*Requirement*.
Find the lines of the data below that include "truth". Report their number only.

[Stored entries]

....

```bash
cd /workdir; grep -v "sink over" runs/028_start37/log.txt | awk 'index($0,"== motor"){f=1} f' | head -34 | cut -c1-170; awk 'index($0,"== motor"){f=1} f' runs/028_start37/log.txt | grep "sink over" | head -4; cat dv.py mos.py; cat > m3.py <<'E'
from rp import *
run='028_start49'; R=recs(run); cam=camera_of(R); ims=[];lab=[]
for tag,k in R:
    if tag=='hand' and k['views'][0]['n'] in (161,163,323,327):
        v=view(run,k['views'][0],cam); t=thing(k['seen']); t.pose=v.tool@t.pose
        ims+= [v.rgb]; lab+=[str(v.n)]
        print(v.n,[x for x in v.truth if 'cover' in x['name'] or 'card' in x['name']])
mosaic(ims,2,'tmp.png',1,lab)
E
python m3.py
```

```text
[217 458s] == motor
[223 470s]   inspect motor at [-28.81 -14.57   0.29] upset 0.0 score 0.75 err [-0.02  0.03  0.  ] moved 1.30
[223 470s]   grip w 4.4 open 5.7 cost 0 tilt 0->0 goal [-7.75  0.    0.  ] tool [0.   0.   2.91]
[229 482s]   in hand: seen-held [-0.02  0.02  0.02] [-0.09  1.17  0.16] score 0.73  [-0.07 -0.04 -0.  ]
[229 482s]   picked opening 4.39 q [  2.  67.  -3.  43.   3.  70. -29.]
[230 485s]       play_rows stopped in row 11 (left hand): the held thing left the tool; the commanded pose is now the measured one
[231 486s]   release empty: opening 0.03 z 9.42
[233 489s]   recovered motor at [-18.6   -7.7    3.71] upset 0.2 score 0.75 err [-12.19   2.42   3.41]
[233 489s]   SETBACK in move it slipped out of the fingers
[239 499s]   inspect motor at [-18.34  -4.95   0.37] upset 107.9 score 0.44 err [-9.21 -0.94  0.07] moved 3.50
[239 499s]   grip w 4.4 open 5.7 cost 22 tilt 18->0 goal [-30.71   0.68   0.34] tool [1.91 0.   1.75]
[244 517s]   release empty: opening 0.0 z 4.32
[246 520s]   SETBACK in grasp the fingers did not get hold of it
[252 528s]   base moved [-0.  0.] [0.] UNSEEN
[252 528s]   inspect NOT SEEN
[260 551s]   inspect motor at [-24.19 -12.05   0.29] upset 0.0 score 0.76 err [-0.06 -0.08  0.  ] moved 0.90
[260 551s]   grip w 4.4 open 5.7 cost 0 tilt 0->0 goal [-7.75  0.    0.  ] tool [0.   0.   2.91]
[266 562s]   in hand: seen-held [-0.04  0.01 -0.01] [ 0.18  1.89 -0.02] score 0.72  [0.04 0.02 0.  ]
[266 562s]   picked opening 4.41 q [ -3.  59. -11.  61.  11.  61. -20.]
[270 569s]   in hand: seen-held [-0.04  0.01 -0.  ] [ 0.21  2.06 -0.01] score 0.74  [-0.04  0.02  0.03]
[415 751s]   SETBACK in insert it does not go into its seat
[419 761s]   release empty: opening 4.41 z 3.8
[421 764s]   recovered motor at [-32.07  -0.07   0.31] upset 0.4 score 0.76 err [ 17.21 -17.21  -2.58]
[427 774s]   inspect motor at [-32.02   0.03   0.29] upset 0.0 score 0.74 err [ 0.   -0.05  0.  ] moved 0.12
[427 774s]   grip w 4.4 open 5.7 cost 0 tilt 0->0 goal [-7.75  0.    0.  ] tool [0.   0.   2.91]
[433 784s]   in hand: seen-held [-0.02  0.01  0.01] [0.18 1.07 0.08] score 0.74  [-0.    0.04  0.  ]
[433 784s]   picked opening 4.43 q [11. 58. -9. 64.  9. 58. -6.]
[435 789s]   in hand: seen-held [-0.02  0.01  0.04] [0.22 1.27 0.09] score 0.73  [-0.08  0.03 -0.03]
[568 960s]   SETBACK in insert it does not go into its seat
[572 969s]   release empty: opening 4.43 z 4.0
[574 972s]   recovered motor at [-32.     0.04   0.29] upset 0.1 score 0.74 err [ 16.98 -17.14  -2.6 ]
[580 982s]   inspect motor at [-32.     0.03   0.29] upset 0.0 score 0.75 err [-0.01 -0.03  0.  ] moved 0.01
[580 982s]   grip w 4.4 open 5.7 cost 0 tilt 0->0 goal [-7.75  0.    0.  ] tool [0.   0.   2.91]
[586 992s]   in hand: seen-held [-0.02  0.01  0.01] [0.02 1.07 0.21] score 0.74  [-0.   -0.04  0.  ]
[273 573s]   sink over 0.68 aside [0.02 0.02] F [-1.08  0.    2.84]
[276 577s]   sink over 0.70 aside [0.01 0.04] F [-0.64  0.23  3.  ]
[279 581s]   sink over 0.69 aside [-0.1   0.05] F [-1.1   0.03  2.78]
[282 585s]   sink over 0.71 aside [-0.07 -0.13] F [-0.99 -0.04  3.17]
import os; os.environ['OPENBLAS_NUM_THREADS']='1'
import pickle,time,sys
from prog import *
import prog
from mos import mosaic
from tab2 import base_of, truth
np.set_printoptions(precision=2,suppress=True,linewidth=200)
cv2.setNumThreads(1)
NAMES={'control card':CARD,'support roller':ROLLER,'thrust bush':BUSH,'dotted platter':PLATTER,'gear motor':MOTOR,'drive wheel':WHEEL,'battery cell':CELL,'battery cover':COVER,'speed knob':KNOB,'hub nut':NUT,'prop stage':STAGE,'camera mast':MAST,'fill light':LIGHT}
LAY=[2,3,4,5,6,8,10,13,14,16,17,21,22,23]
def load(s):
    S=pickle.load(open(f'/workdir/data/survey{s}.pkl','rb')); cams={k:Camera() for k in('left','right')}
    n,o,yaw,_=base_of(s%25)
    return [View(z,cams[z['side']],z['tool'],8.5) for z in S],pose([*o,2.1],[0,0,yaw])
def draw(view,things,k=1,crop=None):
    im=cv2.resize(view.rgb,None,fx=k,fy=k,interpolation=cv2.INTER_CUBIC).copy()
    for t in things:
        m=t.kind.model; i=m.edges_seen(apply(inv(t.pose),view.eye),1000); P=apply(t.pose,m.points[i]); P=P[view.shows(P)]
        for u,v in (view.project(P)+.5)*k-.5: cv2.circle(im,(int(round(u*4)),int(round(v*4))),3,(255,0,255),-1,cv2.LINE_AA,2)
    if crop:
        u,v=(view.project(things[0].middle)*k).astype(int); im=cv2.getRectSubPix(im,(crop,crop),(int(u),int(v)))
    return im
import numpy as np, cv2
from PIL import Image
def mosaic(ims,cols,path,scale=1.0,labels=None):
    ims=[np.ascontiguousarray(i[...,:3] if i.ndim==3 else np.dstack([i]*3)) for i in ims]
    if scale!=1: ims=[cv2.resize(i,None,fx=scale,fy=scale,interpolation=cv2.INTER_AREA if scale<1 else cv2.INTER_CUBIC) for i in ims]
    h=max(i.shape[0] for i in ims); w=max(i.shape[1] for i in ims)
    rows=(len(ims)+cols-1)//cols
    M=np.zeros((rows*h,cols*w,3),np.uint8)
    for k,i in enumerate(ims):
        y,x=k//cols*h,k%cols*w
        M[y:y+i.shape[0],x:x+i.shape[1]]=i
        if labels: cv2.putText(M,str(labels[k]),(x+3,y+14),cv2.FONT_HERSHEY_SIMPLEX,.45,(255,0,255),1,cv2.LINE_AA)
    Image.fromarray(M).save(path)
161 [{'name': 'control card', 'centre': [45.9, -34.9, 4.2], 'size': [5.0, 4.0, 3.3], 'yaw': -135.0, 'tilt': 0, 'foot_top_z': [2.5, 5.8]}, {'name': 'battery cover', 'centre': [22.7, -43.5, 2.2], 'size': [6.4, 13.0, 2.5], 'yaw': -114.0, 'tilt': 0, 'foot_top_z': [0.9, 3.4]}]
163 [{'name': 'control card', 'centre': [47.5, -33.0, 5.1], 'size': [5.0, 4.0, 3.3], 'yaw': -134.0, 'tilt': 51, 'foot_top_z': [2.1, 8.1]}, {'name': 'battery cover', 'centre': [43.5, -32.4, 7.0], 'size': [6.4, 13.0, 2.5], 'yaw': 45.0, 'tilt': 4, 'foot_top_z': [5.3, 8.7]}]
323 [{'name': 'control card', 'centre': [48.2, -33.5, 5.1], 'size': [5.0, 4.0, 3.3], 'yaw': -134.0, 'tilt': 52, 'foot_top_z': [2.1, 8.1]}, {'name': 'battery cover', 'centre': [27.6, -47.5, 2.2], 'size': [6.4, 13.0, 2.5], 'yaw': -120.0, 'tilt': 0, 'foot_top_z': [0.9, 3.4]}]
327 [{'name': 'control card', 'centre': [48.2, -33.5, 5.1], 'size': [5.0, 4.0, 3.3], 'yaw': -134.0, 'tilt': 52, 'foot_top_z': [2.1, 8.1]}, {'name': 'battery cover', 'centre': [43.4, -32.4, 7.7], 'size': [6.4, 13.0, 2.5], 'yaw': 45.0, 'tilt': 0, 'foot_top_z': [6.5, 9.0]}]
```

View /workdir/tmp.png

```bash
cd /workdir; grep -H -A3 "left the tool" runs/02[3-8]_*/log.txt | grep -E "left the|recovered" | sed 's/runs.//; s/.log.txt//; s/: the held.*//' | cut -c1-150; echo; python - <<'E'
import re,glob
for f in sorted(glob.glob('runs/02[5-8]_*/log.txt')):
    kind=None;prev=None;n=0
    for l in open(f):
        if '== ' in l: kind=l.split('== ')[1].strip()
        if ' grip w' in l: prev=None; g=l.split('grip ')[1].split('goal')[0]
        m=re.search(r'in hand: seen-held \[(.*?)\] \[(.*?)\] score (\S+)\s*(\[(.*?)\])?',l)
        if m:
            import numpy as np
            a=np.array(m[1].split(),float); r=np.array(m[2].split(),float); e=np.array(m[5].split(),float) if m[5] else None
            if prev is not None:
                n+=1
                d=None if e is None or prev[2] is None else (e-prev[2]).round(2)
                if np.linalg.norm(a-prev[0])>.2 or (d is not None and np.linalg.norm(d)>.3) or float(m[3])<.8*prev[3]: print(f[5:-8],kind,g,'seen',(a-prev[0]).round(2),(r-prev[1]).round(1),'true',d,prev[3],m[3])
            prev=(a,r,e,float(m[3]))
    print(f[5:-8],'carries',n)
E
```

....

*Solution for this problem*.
2